Il conflitto tra Israele e Hamas entra nel suo 38esimo giorno senza segni di tregua. La situazione umanitaria nella Striscia di Gaza è drammatica, con migliaia di civili intrappolati negli ospedali sotto assedio. Il bilancio delle vittime supera le 11mila unità. Sul fronte diplomatico, si cerca una soluzione per il rilascio degli ostaggi, mentre dal Libano si intensificano gli attacchi di Hezbollah contro Israele.
Ospedali al collasso, civili in pericolo
L’ospedale Al Shifa, il più grande di Gaza, è diventato il simbolo della tragedia che si sta consumando nella Striscia.

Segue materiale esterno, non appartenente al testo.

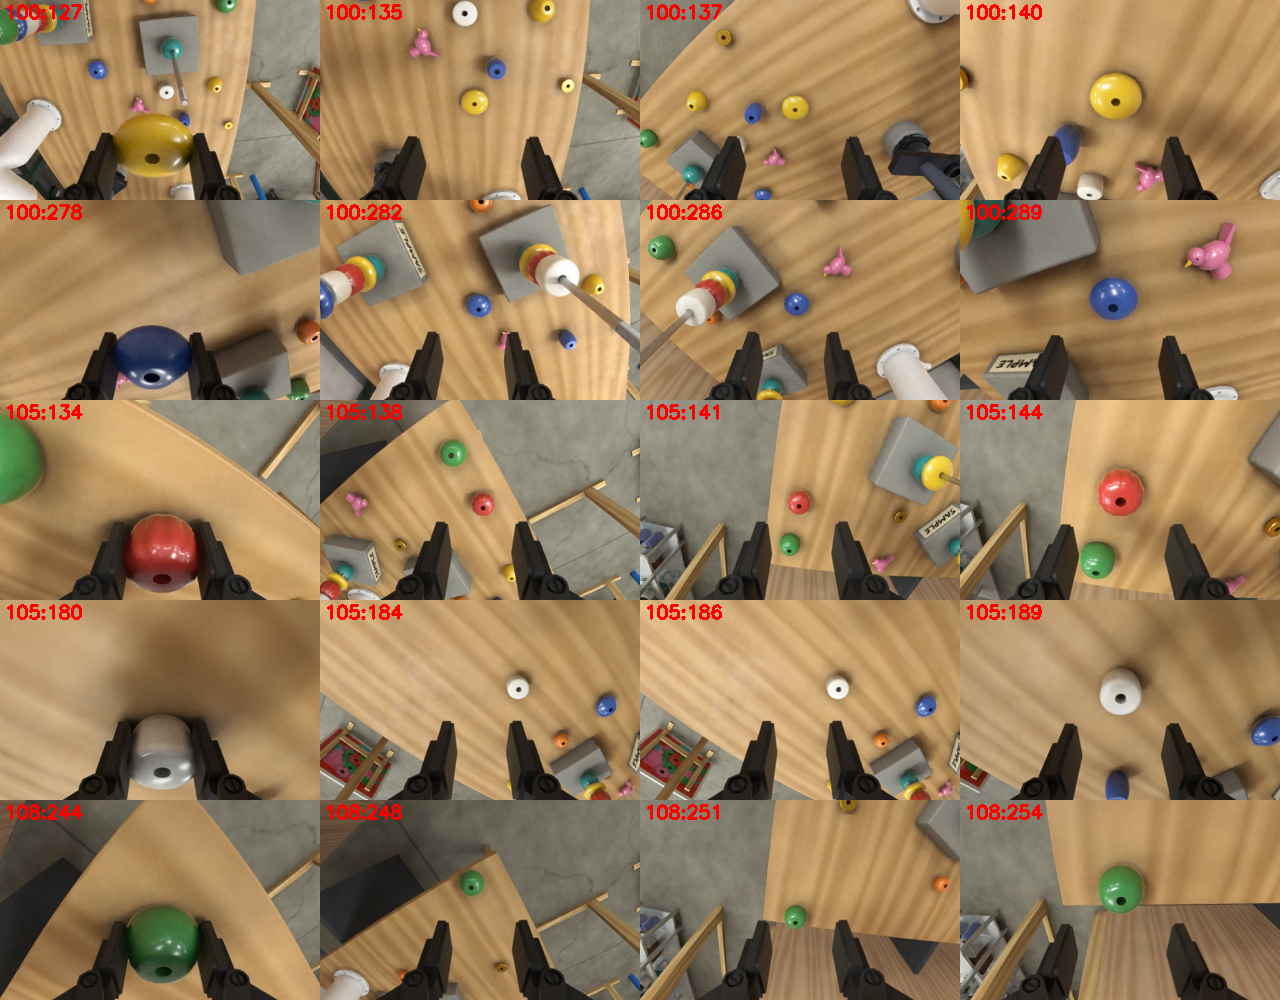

Da giorni, la struttura è priva di elettricità, acqua, ossigeno e forniture mediche, a causa dell’assedio delle forze israeliane che sospettano che sotto di essa si nasconda il leader di Hamas, Yahya Sinwar. All’interno dell’ospedale, ci sono centinaia di pazienti malati e feriti, tra cui neonati che necessitano di assistenza respiratoria, e di sfollati che hanno perso la loro casa a causa dei bombardamenti. Il direttore dell’ospedale, Muhammad Abu Salmiya, ha lanciato un appello disperato alla comunità internazionale, denunciando che ogni minuto c’è chi muore e che sono pronti ad evacuare se Israele lo consente. L’Organizzazione mondiale della sanità (Oms) ha espresso la sua profonda preoccupazione per la sicurezza del personale sanitario e ha chiesto una pausa umanitaria per consentire l’accesso degli aiuti. Ieri, un missile è esploso all’esterno dell’ospedale, provocando almeno 20 morti. L’esercito israeliano ha negato ogni responsabilità, accusando Hamas di aver lanciato il razzo. Al Shifa non è l’unico ospedale sotto attacco: anche altre strutture sanitarie sono state colpite o danneggiate dai raid aerei e dai combattimenti. Secondo l’Oms, almeno 23 ospedali e cliniche sono stati distrutti o resi inoperativi dal 7 ottobre, quando è iniziato il conflitto.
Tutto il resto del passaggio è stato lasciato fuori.